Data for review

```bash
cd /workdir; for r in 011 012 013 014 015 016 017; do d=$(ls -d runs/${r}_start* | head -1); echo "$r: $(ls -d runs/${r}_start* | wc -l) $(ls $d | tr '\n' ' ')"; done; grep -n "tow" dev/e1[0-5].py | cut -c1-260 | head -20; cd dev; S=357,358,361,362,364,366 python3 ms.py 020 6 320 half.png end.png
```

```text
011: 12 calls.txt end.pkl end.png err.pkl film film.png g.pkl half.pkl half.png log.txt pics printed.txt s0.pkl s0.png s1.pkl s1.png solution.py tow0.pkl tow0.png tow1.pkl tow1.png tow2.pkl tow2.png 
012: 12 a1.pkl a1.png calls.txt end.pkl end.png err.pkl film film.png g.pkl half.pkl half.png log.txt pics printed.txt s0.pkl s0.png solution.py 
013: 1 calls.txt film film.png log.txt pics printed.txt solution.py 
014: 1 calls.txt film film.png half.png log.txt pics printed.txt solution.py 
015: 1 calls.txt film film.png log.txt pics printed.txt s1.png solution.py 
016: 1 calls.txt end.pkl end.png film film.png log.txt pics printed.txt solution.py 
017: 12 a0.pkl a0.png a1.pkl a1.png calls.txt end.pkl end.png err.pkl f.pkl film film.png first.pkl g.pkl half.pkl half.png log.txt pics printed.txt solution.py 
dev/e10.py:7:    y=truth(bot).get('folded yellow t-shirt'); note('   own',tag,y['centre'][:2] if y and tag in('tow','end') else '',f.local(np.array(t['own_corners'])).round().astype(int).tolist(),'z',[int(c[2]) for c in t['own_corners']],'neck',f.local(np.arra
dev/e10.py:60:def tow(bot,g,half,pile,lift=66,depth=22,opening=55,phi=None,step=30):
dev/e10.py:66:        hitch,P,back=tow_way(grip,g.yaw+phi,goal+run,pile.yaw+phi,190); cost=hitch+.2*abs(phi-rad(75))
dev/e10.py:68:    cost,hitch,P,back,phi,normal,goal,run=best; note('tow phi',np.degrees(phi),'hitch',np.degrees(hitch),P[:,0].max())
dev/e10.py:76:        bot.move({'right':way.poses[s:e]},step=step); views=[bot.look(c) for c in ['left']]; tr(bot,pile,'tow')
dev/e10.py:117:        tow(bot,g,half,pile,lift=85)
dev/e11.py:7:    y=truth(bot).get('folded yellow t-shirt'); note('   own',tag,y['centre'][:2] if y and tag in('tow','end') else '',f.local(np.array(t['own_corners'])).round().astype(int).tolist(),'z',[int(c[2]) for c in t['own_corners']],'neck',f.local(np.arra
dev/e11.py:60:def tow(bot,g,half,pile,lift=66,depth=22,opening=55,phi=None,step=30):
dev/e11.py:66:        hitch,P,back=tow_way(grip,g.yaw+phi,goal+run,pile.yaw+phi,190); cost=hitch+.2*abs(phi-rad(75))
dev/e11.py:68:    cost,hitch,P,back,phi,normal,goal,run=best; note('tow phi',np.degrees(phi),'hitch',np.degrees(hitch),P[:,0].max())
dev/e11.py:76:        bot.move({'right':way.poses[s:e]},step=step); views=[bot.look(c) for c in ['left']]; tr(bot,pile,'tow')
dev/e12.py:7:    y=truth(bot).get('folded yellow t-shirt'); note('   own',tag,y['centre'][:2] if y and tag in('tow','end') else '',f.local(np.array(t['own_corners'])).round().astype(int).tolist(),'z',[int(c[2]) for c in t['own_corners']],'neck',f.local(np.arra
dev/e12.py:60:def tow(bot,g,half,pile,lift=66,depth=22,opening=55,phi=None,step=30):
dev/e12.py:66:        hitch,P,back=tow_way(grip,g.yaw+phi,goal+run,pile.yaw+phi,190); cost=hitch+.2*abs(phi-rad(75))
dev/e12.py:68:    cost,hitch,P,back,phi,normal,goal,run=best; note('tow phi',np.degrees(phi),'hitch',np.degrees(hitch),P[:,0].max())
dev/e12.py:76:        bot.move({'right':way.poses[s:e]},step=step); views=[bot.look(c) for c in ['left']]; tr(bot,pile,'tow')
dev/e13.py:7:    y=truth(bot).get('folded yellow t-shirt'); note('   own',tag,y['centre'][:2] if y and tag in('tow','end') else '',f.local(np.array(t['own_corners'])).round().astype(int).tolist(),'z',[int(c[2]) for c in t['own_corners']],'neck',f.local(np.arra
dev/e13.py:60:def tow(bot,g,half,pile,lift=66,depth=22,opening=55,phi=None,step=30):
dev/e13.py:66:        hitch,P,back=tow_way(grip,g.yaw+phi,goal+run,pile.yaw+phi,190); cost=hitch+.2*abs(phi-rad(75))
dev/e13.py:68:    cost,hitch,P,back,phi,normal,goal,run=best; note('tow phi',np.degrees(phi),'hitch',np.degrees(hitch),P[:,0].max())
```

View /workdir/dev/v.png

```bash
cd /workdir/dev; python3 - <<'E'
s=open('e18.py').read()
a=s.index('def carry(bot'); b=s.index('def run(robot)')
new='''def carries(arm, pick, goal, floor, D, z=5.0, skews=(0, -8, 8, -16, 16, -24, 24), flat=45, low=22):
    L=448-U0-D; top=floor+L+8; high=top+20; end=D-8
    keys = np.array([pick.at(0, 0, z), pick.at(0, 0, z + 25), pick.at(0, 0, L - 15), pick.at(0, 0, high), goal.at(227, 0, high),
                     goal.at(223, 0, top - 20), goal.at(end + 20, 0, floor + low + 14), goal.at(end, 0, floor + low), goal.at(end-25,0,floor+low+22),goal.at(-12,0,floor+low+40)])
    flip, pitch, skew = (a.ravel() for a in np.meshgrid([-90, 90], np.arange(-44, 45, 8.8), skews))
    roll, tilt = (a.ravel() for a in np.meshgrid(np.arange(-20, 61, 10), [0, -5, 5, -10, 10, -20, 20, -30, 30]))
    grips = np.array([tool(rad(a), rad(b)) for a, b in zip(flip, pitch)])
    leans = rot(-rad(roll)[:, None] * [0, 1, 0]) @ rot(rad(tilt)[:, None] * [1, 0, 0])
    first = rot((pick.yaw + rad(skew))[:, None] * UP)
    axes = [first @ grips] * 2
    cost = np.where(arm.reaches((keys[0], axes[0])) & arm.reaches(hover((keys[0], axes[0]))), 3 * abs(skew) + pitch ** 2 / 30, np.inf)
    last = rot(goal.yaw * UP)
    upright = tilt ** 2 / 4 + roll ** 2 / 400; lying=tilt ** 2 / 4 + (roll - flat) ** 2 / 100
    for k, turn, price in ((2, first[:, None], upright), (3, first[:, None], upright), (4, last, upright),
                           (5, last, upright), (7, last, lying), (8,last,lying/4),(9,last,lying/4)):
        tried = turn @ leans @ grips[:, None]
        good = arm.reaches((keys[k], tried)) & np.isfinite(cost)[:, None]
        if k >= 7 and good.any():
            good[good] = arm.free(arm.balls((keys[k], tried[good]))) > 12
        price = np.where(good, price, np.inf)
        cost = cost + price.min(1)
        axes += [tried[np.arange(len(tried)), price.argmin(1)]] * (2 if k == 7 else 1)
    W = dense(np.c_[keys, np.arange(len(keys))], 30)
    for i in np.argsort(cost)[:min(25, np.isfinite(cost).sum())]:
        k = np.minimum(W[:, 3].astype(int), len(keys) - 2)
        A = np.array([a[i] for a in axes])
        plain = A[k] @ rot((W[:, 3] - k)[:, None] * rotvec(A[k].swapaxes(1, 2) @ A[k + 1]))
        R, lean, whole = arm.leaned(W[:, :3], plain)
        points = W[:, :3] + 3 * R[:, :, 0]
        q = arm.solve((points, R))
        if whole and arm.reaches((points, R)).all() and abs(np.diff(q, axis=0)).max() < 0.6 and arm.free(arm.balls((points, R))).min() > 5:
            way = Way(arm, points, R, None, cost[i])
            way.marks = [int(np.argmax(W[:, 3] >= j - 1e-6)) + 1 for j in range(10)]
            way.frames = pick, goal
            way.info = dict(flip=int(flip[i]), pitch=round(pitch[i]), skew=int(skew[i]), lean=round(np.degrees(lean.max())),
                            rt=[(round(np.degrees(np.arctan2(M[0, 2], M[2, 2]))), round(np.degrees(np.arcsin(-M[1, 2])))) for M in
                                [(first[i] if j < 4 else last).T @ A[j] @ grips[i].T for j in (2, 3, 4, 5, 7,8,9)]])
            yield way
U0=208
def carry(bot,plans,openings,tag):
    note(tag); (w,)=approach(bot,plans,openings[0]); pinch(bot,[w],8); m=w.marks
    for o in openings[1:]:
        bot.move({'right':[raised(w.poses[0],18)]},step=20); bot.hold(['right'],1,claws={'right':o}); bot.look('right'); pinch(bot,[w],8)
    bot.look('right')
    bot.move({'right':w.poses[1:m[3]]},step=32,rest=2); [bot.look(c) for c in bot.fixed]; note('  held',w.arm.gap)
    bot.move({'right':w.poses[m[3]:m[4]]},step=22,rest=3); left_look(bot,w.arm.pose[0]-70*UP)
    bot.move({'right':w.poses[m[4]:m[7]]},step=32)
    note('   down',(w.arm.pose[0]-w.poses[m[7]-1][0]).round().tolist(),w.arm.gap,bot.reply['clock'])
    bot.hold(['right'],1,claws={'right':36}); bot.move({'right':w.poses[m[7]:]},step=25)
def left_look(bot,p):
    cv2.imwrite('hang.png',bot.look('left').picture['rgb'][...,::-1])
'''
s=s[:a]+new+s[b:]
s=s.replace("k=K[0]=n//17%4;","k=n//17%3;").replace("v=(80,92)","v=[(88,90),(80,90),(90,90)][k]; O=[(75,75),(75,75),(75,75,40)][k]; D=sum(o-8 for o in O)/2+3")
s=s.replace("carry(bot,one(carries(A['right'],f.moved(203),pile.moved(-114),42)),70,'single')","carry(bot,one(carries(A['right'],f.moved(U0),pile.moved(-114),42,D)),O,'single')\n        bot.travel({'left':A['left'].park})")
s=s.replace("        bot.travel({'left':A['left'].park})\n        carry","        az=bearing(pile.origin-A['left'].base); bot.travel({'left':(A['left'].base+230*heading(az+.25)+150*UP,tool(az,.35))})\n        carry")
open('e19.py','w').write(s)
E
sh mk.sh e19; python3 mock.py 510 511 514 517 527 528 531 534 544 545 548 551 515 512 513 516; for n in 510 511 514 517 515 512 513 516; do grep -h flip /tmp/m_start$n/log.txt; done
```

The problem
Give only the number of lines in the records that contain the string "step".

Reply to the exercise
12